De Pollyanna Nunes Ramalho

Tipografia do coração

Não sei quais palavras escolher quando penso em você, ou no que fomos. E toda palavra
aleatória de pessoas: amigos e amigas me faz lembrar daqueles momentos que olhava seu
rosto contra o sol e era como se fosse tudo. À vezes não sei bem de quem estou falando acho que este você não existi . Existe e talvez seja a mim uma mescla de um ideal de alguém que goste ou gostei muito. Está na minha vida como um momento de paz tão difícil – ainda mais agora. É dissonante feito o ar, uma respiração. Sinto sua falta ou de mim. Eu não sei, estou mesmo cansada. Explicar as minhas dores é difícil. Não era pessoas novas que queria na minha vida, era você ou que tudo estivesse bem. E não pode imaginar o que tem sido a mim. E quer saber, você era feito flores caídas que forravam o meu chão ou um ar, ou um fôlego quando tudo estava ruim ou talvez você era aquele olhar que eu carregava ou você era o nó na minha garganta. Ajudava pensar em você quando tudo estava completamente impossível e mesmo nas minhas palavras mais vulgares por engano foi porque
no fundo imaginei você no amago da minha existência. E me cansa mais ainda me sentir uma sonambula pelas tardes do meu dia e mais ainda me enfastia certas coisas que não pode entender. As palavras rudes dos seus, você não sabe. Doem. Doem mais ainda os meus e ver tudo igual todos os dias. E escondo a sua existência nas minhas palavras. E não se pode saber porque não tenho imagem alguma sua, lembrança. Aquelas cartas talvez tenha guardadas alguma ou talvez jogou todas fora. Já não sei mais o que sou e se é você quem é importante ou quem me ensinou tantas coisas. Tudo se mistura. O que adianta ver alguém parecido com você se não é você. É um reflexo, uma fisionomia, um contorno mal feito do que é você. As minhas dúvidas são tantas.
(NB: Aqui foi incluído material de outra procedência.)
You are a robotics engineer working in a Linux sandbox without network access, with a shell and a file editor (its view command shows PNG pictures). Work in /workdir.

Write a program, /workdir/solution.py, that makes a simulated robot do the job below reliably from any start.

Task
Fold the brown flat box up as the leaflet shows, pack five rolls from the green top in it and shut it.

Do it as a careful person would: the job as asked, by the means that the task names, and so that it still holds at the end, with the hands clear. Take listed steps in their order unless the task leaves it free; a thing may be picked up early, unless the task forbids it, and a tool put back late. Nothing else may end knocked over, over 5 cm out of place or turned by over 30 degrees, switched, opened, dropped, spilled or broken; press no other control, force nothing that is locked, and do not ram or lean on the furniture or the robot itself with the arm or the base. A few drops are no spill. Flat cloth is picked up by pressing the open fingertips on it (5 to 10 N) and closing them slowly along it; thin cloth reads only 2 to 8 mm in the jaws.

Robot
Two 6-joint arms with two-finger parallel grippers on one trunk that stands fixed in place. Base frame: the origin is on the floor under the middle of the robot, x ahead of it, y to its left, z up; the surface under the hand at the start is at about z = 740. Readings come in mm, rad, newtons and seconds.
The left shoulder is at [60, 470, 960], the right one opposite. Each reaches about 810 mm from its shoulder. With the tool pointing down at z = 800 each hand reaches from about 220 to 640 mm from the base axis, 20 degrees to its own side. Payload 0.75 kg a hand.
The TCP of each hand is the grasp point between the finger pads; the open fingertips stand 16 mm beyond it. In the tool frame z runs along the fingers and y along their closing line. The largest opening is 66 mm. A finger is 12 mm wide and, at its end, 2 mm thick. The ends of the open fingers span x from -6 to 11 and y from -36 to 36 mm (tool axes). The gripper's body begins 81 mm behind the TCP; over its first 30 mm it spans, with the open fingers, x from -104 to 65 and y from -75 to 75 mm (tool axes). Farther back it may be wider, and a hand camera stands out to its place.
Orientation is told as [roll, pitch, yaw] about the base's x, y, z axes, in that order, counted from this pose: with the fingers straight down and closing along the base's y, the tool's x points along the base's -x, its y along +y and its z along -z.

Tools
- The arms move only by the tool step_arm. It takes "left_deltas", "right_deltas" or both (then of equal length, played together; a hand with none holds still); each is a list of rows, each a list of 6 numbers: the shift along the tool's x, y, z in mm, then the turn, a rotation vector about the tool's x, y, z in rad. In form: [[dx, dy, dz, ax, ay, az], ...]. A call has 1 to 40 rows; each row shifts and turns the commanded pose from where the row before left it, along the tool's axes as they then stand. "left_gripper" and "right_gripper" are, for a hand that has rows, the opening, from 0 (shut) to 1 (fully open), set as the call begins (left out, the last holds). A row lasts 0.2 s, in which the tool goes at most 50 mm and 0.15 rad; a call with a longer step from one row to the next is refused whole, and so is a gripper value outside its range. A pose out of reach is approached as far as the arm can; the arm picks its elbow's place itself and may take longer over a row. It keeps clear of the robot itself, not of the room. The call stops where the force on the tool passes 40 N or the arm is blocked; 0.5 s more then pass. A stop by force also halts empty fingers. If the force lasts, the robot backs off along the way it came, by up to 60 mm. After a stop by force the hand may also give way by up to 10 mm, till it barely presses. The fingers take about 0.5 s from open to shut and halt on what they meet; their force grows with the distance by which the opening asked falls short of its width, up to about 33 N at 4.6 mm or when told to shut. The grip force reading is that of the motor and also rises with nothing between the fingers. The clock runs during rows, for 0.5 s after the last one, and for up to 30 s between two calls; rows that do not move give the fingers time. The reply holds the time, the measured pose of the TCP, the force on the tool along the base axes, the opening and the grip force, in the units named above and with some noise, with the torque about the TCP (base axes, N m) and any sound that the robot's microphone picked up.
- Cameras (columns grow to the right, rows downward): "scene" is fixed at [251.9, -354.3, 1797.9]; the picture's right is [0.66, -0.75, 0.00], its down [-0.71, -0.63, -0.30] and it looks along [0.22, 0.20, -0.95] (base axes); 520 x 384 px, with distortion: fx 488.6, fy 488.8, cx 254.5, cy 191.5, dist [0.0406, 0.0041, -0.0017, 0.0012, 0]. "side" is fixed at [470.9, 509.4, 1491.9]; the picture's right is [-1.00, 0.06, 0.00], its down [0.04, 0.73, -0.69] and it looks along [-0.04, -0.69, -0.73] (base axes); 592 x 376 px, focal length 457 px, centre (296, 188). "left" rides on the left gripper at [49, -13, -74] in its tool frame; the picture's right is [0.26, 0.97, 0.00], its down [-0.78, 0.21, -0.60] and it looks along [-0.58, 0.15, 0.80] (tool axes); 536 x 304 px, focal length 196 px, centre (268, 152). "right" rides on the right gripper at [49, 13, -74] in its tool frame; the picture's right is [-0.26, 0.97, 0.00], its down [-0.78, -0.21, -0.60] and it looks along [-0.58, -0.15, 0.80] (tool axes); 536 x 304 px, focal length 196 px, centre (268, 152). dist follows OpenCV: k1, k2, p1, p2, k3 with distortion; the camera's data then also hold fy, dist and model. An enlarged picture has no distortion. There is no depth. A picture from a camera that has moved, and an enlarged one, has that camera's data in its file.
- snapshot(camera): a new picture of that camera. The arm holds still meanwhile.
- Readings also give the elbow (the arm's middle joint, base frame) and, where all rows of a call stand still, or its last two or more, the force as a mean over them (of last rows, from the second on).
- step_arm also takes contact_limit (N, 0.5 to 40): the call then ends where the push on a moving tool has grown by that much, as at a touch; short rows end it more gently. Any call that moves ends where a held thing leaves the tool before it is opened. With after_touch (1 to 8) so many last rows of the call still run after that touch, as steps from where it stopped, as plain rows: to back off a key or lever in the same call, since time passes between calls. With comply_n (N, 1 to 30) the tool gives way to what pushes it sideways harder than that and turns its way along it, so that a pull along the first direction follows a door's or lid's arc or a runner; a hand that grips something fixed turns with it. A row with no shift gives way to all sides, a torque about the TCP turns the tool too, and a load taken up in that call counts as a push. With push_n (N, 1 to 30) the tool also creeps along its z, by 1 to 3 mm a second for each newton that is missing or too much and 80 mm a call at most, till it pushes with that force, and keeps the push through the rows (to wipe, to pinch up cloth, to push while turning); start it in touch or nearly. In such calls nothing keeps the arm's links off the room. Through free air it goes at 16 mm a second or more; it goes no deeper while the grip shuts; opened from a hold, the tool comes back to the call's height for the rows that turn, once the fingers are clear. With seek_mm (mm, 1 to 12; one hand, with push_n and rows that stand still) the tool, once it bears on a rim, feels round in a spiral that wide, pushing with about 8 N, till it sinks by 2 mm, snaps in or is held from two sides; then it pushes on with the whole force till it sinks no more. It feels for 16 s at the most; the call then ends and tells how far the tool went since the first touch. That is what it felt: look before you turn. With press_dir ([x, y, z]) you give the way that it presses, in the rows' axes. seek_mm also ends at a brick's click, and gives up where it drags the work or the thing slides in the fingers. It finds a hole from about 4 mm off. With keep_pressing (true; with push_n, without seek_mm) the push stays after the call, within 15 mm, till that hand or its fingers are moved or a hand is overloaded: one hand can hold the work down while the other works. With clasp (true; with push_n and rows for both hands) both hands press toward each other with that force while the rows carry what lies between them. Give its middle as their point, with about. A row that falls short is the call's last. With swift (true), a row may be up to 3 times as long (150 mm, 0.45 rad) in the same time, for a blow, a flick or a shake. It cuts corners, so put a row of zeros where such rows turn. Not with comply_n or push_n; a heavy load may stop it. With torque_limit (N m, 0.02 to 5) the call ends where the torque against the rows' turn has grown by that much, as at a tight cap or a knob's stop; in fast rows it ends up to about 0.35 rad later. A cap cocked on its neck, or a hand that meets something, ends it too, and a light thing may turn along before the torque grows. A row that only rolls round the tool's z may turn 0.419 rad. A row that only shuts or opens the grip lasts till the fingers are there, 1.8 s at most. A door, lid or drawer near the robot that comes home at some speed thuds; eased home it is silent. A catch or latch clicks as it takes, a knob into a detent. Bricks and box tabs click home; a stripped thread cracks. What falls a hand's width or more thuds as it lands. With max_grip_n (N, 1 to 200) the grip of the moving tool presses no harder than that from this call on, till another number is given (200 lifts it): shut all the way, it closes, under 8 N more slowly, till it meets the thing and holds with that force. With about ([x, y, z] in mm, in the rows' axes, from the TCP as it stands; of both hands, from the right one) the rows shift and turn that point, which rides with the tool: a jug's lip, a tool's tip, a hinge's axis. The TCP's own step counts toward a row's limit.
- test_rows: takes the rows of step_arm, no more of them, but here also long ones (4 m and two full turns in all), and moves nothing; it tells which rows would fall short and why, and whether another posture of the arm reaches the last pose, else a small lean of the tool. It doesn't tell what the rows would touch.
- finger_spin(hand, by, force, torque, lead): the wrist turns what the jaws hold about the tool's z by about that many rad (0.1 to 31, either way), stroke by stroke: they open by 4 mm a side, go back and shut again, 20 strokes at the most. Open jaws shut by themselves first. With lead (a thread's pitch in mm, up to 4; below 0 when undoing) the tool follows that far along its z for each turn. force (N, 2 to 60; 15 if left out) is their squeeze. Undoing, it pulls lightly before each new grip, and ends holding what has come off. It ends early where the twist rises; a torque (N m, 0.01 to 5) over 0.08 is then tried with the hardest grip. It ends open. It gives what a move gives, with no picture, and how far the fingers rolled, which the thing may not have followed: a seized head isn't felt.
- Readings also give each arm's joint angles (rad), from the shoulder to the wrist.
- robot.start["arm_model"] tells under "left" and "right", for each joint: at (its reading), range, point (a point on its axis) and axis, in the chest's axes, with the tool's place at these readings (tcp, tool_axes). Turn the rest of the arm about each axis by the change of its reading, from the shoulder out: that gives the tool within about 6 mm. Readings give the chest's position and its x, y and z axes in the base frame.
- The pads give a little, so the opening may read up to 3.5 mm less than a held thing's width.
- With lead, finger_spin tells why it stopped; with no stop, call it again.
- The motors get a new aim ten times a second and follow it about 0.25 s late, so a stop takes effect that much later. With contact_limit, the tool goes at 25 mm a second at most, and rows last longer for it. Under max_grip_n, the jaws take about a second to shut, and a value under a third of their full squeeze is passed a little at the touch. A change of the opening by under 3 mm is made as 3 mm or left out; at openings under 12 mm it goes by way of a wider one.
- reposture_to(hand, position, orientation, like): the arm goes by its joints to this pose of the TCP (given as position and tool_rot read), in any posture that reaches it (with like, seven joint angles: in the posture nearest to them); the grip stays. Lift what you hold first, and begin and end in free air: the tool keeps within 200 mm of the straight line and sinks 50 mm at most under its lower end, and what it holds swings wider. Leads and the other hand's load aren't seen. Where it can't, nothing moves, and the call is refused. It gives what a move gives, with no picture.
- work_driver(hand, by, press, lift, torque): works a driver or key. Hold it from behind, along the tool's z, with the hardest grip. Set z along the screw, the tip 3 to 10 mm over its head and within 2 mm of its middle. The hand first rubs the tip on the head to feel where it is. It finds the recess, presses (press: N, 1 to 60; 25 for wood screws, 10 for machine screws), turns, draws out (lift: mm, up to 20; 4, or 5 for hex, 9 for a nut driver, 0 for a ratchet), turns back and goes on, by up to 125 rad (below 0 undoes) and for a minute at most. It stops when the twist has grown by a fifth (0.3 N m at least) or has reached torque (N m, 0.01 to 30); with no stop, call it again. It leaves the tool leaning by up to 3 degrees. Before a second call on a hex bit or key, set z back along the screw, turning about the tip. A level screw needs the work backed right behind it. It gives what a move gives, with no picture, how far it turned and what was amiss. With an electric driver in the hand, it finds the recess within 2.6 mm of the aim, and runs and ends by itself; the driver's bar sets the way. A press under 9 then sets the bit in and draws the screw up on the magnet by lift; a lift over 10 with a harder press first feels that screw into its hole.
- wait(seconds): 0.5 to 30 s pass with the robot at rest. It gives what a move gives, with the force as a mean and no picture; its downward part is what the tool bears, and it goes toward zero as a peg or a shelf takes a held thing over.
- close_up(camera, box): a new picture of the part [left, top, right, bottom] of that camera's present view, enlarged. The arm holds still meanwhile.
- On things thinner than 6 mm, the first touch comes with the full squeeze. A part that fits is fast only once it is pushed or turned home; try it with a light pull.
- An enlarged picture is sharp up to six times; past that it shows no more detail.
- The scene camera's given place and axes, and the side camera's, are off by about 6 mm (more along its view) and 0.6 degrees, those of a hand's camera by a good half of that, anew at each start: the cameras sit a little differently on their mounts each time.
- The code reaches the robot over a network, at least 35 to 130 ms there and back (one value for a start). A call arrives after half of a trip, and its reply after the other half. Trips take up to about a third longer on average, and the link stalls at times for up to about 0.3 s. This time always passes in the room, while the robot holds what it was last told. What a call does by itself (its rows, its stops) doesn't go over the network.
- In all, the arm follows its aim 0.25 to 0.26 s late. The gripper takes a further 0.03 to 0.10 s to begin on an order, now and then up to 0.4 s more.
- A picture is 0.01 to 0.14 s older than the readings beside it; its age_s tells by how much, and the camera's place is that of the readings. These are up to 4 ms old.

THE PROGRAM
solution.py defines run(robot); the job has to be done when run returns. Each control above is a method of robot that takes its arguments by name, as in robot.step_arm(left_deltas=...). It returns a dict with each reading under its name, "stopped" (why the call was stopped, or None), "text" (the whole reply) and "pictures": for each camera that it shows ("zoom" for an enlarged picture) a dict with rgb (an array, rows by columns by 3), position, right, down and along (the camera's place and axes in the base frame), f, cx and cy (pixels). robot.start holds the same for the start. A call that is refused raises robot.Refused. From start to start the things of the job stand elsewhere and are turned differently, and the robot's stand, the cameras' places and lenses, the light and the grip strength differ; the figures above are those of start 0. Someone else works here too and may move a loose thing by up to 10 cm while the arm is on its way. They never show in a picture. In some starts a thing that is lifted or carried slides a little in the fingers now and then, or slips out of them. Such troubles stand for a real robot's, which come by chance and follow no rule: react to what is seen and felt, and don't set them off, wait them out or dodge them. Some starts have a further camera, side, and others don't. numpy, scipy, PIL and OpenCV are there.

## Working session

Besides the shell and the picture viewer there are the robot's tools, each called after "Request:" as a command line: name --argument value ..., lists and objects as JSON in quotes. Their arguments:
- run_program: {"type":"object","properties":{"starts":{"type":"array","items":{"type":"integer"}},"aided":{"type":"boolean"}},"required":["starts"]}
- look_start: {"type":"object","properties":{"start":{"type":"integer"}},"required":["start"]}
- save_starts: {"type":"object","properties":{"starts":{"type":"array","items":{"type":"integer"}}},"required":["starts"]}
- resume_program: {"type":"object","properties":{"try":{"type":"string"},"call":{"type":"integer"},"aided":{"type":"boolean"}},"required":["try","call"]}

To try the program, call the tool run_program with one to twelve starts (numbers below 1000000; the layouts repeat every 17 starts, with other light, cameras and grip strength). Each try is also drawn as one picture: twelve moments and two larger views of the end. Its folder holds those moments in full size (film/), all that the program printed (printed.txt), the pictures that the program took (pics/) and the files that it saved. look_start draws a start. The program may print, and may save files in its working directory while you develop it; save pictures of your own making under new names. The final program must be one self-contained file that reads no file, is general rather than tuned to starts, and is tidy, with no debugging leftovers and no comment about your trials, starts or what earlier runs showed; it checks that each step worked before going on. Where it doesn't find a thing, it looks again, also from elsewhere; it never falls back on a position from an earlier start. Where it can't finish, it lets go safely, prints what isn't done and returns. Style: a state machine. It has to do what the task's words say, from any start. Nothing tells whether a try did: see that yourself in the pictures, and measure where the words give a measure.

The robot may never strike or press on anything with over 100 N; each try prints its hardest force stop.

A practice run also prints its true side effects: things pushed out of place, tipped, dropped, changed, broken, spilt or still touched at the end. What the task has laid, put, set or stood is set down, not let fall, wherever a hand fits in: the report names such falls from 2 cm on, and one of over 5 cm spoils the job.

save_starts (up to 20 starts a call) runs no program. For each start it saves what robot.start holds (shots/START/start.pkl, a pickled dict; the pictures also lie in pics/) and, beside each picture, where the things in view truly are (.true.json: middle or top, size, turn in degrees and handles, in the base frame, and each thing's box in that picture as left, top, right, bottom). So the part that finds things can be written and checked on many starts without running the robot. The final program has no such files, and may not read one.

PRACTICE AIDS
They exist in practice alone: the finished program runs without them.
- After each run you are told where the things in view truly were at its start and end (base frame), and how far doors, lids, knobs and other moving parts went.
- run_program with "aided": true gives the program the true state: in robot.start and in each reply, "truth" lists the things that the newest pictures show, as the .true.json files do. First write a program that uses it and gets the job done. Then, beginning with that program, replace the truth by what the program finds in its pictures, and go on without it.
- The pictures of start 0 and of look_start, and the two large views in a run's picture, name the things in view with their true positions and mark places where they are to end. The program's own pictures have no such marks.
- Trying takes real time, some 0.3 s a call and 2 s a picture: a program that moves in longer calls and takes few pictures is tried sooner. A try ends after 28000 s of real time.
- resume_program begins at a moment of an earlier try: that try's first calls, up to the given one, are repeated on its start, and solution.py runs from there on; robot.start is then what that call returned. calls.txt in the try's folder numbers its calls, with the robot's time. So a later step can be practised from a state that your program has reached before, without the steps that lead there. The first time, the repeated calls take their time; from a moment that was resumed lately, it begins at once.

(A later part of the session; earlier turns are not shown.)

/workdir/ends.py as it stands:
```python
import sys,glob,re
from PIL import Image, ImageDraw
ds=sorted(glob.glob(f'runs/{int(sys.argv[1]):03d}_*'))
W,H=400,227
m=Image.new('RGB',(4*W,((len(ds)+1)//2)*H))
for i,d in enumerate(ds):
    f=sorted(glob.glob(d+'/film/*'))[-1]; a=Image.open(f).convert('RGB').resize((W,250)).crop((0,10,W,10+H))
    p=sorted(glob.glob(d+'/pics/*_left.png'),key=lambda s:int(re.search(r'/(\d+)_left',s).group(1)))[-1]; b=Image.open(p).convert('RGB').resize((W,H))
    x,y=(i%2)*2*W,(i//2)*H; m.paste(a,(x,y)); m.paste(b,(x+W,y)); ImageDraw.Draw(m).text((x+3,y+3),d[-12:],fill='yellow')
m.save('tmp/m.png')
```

Quem é você? (Ce) não posso mais dizer  – acordo e não quero mais falar de seu nome –


Os olhos,
Os olhos são de cores variadas e modos diversos, são olhos,
a pupila dilata quando algo surpreende,
o que se vê fora é de dentro,
o externo não funciona sem o interno,
os olhos olham, a visão de ver é uma verdade
que vem de dentro ao ver o externo, o mundo existe a partir de um olhar
o mundo sem o olhar humano, é ininteligível
– inscreve-se aqui com aponta do lápis ou caneta –
e quando se acorda de manhã o mundo é visível.
Olhos são o espelho da alma, mas ao contrário do que se pensa,
os olhos não estão fora, mas dentro.